Now we must write our own Haggadah,

a hermeneutic of slavery and redemption.

And we must recite our Kaddish,

a representation of memory.

For our kin, the victims we mourn,

for the demise of rationality, philosophy, enlightenment.

And we, by so doing, glorify and sanctify

the life we have been given.



     [1]New York, 1984.

     [2]Cambridge, 1984.

     [3]Writing and Rewriting the Holocaust, Bloomington, Indiana, 1988.

     [4]Young, p. 84.

     [5]When Young resorts to undefined terms, like "tradition," he must expect that, no matter what his intent, he conjures images of Sholom Aleichem's dancing Tevye.

     [6]Jacob Neusner, First Principles of Systemic Analysis: The Case of Judaism Within the History of Religion, Lanham, MD, 1987, pp. 35-36.

     [7]See Clifford Geertz, "Religion as a Cultural System," in Michael Banton, ed., Anthropological Approaches tot he Study of Religion, London, 1966, pp. 1-46 and the references assembled there on pp. 44-46.

     [8]P. 19.

     [9]P. 20.

     [10]Some recent books by Neusner related to the description of systems include, From Description to Conviction: Essays on the History and Theology of Judaism, Atlanta, 1987, The Systemic Analysis of Judaism, Atlanta, 1988, Canon and Connection: Intertextuality in Judaism, Lanham, 1987, Midrash as Literature: The Primacy of Documentary Discourse, Lanham, 1987, Ancient Judaism and Modern Category Formation: "Judaism," "Midrash," "Messianism," and Canon in the Past Quarter-Century, Lanham, 1986.

 

     [11]See Lyotard, La condition postmoderne, Paris, 1979 (The Postmodern Condition, Minneapolis, 1984).

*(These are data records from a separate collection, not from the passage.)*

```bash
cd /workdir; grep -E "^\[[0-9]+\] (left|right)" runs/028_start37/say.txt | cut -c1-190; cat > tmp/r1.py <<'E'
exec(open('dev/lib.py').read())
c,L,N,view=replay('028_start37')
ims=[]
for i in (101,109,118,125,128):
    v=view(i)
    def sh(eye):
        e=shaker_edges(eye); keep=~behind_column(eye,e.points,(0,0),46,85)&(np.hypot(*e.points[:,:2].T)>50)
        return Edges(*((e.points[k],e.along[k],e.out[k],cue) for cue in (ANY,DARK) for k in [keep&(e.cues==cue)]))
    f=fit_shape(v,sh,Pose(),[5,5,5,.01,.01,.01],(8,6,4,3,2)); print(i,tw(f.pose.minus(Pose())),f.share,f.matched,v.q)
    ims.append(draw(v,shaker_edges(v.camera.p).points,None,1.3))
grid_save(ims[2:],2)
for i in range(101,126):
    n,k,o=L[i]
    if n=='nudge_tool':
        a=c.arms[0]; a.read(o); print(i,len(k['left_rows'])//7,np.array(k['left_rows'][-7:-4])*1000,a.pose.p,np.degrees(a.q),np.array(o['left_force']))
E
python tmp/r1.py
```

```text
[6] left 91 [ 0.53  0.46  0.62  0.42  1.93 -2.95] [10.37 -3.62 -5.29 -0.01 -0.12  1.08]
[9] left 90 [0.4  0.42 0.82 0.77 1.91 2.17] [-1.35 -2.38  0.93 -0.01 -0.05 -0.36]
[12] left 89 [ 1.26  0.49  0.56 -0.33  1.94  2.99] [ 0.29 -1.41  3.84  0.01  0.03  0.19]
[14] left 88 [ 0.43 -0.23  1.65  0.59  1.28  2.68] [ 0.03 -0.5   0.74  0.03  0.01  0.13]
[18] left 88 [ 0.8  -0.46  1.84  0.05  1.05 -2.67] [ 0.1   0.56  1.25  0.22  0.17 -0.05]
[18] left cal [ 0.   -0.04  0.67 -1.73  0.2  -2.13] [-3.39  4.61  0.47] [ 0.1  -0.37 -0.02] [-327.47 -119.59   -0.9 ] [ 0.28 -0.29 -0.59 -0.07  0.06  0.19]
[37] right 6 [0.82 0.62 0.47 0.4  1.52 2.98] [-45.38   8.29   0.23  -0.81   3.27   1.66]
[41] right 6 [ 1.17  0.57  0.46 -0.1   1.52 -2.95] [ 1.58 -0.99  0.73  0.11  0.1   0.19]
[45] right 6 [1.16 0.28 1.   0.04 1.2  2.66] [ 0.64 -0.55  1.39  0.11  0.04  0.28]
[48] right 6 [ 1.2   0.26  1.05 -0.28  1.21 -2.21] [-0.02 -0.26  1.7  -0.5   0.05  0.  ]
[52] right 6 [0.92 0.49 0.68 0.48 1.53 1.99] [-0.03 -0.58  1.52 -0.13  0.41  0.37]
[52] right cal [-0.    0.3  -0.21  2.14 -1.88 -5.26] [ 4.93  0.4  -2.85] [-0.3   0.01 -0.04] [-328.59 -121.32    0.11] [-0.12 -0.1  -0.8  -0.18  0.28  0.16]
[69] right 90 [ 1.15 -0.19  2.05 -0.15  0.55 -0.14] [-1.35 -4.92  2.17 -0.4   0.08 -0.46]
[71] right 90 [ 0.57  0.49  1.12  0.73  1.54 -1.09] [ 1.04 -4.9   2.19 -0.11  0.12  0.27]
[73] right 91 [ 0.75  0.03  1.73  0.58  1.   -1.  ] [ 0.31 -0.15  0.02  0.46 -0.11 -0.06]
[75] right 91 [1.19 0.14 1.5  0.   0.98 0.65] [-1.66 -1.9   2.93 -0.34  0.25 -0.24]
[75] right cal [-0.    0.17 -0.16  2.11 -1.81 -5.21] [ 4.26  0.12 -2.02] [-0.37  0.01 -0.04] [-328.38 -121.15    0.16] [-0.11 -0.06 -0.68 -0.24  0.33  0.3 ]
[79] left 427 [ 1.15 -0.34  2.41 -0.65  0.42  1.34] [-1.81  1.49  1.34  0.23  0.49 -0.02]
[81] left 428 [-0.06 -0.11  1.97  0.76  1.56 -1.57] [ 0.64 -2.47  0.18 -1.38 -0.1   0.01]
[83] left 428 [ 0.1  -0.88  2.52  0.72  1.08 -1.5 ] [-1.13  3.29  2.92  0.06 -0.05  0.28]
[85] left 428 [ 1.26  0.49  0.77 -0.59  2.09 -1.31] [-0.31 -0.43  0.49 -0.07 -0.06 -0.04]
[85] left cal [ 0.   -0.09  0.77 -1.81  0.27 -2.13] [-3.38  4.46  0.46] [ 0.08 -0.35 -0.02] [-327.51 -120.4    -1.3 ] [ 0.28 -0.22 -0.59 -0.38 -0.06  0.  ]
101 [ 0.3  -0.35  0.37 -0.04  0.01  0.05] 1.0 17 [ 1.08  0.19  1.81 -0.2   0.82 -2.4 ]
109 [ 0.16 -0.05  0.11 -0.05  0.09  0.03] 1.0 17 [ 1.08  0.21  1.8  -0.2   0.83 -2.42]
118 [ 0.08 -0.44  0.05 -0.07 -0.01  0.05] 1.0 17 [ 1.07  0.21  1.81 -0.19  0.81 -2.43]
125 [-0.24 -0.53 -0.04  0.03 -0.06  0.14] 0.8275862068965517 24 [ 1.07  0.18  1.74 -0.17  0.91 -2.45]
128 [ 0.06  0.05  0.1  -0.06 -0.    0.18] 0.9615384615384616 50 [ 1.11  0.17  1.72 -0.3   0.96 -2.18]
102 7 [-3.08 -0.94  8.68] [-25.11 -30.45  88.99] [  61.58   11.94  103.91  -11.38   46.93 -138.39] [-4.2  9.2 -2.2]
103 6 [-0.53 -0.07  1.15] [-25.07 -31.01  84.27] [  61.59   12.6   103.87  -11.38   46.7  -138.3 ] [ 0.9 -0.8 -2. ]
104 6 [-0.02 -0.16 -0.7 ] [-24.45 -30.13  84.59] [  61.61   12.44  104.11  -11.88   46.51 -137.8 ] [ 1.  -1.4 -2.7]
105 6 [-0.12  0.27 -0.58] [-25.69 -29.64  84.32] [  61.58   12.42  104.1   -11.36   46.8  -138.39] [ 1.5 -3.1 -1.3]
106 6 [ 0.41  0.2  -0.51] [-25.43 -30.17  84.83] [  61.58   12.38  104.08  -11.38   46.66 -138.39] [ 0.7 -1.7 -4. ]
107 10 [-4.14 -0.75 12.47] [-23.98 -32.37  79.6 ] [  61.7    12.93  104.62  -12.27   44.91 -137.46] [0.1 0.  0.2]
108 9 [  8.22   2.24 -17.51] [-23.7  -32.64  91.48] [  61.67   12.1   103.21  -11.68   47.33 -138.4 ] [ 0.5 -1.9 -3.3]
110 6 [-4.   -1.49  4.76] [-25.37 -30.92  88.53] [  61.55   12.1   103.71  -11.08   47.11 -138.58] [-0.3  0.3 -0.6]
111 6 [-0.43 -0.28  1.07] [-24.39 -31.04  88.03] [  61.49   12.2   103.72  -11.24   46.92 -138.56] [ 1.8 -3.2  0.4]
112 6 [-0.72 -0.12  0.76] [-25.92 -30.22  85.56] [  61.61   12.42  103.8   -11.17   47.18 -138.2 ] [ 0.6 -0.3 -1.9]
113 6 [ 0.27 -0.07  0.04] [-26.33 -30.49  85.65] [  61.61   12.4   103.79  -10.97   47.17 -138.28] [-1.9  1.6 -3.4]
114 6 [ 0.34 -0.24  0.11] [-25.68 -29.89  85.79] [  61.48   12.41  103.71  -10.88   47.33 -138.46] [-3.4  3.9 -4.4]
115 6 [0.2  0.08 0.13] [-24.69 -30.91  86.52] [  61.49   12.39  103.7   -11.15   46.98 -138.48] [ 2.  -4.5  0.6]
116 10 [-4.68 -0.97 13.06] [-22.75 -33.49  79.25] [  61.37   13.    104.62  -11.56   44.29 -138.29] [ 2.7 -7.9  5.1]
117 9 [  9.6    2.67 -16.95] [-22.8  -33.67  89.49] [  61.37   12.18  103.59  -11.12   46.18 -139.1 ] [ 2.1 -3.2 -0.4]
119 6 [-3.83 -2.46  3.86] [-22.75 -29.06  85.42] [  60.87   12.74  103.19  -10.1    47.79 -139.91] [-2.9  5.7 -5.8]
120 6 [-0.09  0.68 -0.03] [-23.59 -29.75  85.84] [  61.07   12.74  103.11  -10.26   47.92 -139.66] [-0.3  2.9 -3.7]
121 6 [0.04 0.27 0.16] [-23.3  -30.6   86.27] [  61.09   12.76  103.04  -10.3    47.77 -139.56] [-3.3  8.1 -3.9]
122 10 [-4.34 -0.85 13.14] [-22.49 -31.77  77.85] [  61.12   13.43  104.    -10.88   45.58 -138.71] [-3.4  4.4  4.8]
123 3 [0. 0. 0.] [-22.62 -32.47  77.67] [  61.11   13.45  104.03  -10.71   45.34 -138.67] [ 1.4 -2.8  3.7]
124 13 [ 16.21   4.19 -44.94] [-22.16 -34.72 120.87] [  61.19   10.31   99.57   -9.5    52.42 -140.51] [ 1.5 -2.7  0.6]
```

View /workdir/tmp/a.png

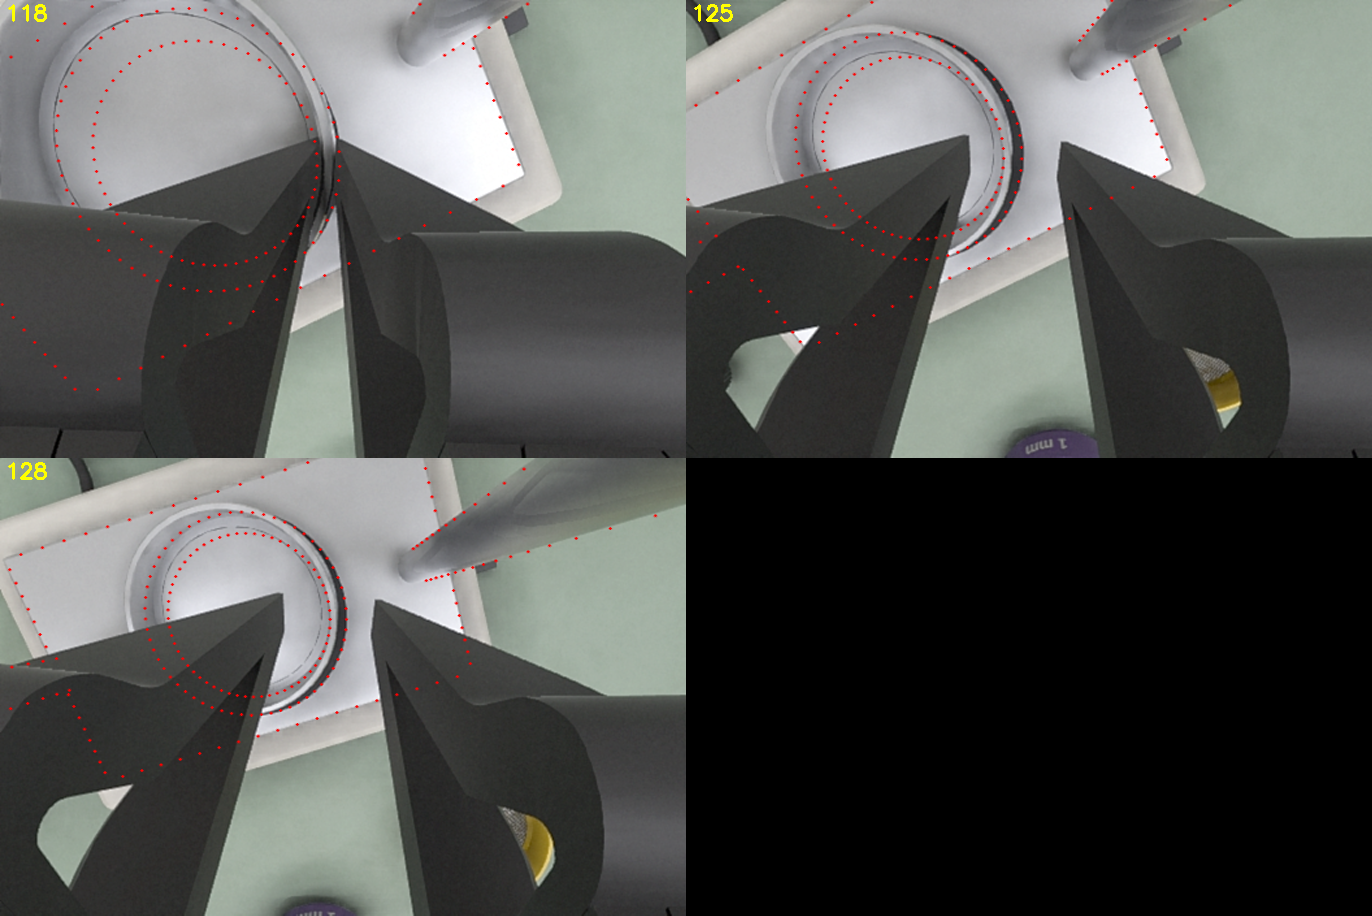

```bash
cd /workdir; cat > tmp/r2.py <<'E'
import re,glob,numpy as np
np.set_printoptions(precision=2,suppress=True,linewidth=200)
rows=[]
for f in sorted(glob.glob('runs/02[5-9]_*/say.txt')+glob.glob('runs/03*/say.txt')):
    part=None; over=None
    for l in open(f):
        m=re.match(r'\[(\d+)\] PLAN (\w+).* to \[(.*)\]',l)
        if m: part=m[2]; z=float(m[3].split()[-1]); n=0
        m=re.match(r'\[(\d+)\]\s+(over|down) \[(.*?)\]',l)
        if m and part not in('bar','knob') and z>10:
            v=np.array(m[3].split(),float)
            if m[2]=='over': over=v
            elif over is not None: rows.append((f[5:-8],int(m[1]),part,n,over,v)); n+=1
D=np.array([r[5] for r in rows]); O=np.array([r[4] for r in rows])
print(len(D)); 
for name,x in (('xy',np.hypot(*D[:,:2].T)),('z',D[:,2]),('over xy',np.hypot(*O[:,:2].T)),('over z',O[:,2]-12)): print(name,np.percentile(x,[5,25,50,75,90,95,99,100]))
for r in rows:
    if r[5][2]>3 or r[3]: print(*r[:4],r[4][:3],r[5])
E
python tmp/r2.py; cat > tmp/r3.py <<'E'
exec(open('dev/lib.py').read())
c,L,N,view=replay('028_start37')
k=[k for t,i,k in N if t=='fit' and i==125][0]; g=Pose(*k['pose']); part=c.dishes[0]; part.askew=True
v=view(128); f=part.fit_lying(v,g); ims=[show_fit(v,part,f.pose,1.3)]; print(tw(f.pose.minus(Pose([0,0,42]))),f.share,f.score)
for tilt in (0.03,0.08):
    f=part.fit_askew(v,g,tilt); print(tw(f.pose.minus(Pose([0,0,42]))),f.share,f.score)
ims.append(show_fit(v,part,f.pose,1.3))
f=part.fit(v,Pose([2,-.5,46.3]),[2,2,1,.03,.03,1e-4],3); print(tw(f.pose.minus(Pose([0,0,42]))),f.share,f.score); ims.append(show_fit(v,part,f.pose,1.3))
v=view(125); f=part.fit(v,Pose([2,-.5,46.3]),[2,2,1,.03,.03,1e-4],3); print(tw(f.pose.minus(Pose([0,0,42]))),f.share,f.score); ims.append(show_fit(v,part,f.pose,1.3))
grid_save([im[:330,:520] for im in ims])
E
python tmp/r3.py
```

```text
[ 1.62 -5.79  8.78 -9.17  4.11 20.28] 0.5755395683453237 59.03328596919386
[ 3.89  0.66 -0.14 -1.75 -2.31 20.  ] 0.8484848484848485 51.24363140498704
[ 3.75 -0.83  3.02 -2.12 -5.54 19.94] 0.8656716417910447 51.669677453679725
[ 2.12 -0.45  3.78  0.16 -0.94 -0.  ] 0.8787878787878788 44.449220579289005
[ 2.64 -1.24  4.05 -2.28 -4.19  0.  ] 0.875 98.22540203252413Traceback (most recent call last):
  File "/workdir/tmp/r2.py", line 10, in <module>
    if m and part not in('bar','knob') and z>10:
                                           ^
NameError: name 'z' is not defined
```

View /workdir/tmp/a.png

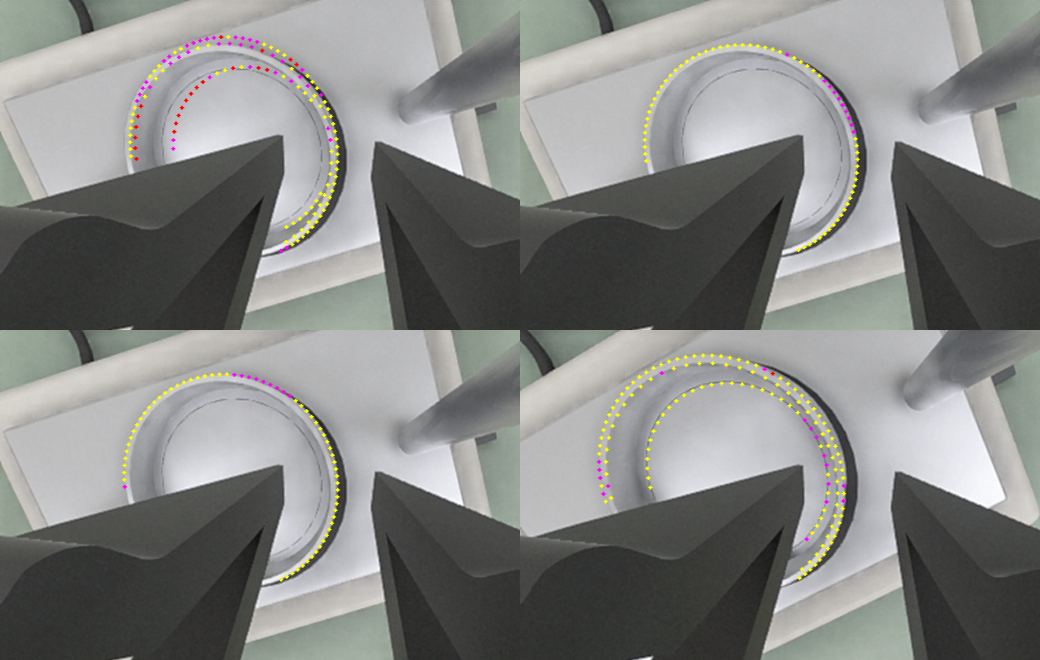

     [12]See A. Rosenberg and G. E. Myers, editors, Echoes from the Holocaust: Philosophical Reflections from a Dark Time, Philadelphia, 1988, p. ix.

     [13]Cf. Young, pp. 109-112, for further discussion of Roth.

     [14]New York, 1988, pp. 127-130.

     [15]Philip Roth, The Counterlife, New York, 1988, pp. 188-9.

     [16]Ibid., p. 193.

     [17]Roth has consistently shown an unwillingness to accept the classical representation in Judaism of the book of Lamentations, historical interpretation based on the notion of desecration. He has little sensitivity for that concept.

     [18]See Young's discussion (pp. 27-28) of two diaries, the one of Anne Frank, secular and assimilated, and the other of a Zionist youth, Moshe Flinker, for a sharp contrast of memories molded by varying systemic forces.

     [19]Mintz, op. cit., pp. 100-101.

     [20]New York, 1960.

     [21]Jules Harlow, personal communication, March 2, 1989. He adds that there are intentionally seventeen places named, signifying that life, represented by the Hebrew Chai, numerically eighteen," can never be complete, can never be the same, after such slaughter." This is not noted in the prayer book.

     [22]I cite the Kaddish of the Siddur Sim Shalom, ed. Jules Harlow, 1985, pp. 841-843. The more extensive Kaddish of the Martyrology of the Day of Atonement is not limited to communities and camps where the Jews were killed during the Second World War. It includes Kishinev, Hebron, Mayence, Usha and Jerusalem, places where Jews were slaughtered in other historical eras.

     [23]John Berryman, "The Imaginary Jew," in Recovery, New York, 1973, p. 252.